According to the TipRanks’ Website Traffic Tool, the web visits to were up 143.19% year-over-year in June 2022. Moreover, traffic more than doubled in the first six months of this year. The spike in website visits indicated that Doordash could benefit from a rebound in demand.

Learn how Website Traffic can help you research your favorite stocks.

Mixed Q2 Results

During the Q2 quarter, DoorDash revenues totaled $1.61 billion, up 30% year-over-year. It easily outperformed the $1.52 billion average prediction. In particular, total orders rose 23% while marketplace gross order value (GOV) grew 25% y/y to $13.1 billion.

Despite strong revenue numbers, the company posted a loss of $0.72 per share, much worse than analysts’ expected loss of $0.40 per share. Furthermore, it was also lower than the previous year’s loss of $0.30 per share.

Positively, however, adjusted earnings before interest, taxes, depreciation, and amortization (EBITDA) of $103 million came in above the high end of the company’s outlook range.

Looking ahead, the company forecasts Q3 Marketplace GOV to be in a range of $13 billion to $13.5 billion. Furthermore, Q3 adjusted EBITDA is expected to be in the range of $25 million to $75 million.

For FY2022, Marketplace GOV is predicted to be in a range of $51 billion to $53 billion, with adjusted EBITDA in the range of $200-$500 million.

DASH CEO’s Comments

Commenting on the recently completed acquisition of international food delivery platform Wolt, DoorDash CEO, Tony Xu, stated, “Joining forces with Wolt increases the size of our opportunity ahead and significantly enhances our talent. This should enable us to remain focused on superb product development and efficient execution as we seek to drive growth in local commerce around the world.”

Wall Street’s Take on Dash

Following Q2 results, Citigroup analyst Ronald Josey increased the price target on DoorDash to $129 (58.55% upside potential ) from $118 and reiterated a Buy rating.

The Wall Street community is cautiously optimistic about the stock, with a Moderate Buy consensus rating based on 11 Buys and nine Holds. The average DoorDash price target of $104.64 implies a 28.58% upside potential to current levels.

Concluding Thoughts

Cautioning the investors, DASH management stated during the earnings that a “softer consumer spending environment” may be approaching in the second half of the year.

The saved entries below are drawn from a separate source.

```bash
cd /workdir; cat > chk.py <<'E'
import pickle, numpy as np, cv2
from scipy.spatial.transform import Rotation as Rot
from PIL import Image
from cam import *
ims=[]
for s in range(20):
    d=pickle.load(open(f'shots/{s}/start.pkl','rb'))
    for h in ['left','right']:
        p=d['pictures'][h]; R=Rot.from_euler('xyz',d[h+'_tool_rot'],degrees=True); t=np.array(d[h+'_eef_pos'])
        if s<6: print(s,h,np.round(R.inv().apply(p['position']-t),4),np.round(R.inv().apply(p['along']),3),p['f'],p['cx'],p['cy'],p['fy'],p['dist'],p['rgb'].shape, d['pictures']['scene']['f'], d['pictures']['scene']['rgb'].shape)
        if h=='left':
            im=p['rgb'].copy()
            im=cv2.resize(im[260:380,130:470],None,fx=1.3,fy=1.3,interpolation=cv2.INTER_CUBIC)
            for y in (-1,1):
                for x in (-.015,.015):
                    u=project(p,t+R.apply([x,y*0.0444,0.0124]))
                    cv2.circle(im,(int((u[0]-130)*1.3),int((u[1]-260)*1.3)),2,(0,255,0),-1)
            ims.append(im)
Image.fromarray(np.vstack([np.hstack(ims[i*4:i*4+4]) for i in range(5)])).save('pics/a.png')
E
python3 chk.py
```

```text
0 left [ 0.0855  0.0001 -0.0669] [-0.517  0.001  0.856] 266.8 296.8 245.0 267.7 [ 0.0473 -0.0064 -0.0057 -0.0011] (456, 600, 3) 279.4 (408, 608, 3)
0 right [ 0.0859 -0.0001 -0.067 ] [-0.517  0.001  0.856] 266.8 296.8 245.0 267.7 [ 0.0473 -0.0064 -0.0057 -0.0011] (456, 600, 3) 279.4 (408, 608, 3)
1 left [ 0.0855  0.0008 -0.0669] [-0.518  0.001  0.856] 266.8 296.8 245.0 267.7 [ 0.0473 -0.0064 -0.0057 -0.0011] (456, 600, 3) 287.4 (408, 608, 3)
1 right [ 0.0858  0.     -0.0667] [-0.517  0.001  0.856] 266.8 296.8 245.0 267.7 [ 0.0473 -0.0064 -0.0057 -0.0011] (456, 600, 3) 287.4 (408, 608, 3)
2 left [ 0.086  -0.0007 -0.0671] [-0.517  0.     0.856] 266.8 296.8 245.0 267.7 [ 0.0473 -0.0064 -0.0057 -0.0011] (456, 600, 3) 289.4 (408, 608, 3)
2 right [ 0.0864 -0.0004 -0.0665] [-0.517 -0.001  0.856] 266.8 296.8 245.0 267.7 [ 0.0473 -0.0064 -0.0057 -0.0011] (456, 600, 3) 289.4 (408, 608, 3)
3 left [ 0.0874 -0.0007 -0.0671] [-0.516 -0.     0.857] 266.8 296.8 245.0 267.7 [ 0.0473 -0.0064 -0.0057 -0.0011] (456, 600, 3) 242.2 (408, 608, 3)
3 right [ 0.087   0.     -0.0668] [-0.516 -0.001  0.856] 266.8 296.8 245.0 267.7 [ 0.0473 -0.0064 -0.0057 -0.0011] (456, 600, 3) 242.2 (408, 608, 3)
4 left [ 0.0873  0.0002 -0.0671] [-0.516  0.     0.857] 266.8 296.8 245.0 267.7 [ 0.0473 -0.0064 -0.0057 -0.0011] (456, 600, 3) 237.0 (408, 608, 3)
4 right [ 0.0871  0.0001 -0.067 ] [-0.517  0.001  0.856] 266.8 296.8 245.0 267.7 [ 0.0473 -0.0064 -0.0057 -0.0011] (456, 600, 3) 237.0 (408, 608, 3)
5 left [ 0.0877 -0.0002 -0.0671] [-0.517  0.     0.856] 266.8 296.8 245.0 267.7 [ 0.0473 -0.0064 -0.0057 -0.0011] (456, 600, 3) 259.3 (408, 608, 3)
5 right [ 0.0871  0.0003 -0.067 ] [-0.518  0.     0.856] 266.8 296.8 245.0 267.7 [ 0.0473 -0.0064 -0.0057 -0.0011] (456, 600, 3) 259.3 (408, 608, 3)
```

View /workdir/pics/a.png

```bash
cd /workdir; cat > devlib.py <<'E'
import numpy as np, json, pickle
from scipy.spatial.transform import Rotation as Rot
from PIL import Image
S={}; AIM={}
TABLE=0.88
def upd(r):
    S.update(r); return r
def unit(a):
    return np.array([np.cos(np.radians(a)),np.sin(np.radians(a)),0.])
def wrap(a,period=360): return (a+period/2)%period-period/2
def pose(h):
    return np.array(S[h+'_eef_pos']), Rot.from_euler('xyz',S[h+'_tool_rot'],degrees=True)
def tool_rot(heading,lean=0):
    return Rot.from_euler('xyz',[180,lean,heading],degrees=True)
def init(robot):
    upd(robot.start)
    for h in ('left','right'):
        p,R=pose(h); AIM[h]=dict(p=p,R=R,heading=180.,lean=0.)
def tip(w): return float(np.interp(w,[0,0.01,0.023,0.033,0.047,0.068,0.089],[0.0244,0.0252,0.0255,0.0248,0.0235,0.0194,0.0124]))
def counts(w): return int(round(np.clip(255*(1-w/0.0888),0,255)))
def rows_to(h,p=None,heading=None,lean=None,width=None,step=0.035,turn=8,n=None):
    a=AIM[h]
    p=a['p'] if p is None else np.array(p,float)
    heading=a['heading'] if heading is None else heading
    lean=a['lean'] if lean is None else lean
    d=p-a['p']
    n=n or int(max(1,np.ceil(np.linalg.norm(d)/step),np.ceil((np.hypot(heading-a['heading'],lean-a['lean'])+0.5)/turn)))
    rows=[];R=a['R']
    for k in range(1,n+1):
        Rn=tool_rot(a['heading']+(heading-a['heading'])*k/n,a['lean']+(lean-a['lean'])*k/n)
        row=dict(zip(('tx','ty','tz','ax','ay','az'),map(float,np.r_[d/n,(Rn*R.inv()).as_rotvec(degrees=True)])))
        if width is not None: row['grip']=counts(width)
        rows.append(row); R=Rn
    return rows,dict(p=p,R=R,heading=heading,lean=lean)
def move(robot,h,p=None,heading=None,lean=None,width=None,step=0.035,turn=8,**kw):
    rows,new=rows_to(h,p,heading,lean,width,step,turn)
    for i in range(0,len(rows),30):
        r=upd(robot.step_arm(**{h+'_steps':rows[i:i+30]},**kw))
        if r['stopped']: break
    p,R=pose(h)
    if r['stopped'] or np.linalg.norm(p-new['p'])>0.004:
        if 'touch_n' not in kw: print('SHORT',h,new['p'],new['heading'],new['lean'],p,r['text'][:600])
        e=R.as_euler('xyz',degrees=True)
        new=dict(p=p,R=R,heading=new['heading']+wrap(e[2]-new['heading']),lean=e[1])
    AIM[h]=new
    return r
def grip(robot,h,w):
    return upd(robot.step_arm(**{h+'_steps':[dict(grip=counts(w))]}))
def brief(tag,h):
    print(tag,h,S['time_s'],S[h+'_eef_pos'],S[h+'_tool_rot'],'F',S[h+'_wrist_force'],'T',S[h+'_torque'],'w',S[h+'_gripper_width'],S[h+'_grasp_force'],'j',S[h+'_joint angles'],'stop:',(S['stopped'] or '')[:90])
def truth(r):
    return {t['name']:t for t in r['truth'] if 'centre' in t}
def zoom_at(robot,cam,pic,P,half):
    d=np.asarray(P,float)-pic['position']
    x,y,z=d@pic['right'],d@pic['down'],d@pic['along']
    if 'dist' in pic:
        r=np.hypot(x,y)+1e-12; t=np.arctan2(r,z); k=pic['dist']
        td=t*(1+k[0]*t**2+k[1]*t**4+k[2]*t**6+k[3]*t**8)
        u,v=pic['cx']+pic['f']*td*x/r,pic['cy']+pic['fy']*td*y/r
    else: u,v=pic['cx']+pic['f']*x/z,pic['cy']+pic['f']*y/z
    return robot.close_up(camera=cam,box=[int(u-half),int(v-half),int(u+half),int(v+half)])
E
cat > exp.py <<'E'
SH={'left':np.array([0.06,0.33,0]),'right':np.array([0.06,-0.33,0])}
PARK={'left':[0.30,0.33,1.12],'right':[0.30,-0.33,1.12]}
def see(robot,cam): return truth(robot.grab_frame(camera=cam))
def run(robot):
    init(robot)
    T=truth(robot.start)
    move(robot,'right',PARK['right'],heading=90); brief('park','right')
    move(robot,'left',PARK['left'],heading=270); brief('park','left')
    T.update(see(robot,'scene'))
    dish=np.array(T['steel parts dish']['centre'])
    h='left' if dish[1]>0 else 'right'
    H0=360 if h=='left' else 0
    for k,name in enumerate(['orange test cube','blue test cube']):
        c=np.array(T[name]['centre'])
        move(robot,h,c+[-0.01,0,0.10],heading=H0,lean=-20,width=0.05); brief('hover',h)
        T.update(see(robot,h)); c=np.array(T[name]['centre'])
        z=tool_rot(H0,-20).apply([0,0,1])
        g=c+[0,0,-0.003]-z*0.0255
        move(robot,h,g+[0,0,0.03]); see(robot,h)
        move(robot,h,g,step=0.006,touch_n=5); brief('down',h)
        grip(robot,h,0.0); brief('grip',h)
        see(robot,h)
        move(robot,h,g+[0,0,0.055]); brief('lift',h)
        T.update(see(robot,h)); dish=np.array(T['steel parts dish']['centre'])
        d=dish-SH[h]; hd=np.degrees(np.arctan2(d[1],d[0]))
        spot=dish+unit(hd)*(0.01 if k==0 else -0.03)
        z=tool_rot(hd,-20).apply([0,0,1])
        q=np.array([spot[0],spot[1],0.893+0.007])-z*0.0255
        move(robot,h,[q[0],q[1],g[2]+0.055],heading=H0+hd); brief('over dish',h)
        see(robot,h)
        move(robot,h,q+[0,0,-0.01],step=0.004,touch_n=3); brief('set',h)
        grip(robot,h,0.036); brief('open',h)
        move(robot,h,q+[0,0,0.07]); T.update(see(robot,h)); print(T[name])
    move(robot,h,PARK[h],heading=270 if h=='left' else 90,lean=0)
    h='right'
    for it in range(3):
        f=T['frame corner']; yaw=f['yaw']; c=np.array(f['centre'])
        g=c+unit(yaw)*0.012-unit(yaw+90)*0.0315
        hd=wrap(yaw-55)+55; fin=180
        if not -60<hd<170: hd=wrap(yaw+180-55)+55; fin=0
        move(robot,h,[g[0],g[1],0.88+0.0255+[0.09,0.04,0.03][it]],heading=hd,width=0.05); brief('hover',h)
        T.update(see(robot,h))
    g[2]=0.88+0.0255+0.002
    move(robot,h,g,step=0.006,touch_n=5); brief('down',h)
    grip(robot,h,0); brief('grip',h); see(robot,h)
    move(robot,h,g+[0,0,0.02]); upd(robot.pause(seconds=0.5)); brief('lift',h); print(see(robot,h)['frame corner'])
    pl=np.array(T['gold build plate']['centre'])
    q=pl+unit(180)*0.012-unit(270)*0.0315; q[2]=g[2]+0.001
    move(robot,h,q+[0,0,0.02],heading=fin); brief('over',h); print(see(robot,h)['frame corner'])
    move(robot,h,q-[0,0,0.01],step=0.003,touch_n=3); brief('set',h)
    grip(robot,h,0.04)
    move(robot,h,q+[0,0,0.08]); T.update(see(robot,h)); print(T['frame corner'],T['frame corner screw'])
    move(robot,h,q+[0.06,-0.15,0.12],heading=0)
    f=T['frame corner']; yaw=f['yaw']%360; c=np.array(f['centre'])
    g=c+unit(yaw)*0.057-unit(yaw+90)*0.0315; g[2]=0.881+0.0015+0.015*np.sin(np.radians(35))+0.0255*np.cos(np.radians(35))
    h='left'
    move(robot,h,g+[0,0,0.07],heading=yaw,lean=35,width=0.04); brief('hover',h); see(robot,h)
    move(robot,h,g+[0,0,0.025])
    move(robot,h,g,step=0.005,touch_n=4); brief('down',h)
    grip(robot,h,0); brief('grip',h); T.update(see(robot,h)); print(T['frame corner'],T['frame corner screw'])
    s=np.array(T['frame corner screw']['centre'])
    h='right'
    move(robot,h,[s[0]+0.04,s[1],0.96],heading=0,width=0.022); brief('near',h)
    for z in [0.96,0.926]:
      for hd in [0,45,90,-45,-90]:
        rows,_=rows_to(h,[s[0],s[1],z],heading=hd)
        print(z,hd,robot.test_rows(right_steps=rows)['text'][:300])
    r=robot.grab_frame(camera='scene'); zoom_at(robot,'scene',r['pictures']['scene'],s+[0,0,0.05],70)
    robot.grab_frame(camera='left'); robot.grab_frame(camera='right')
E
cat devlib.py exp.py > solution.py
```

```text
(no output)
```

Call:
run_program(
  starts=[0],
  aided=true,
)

They even added, “We caution investors that consumer spending could deteriorate faster or to a greater degree than we anticipate, which could drive results below our expectations.”

DoorDash has lost over half of its market capitalization over the past year. Despite impressive revenue growth and recent stock price recovery, investors may choose to be on the sidelines based on the cautionary outlook.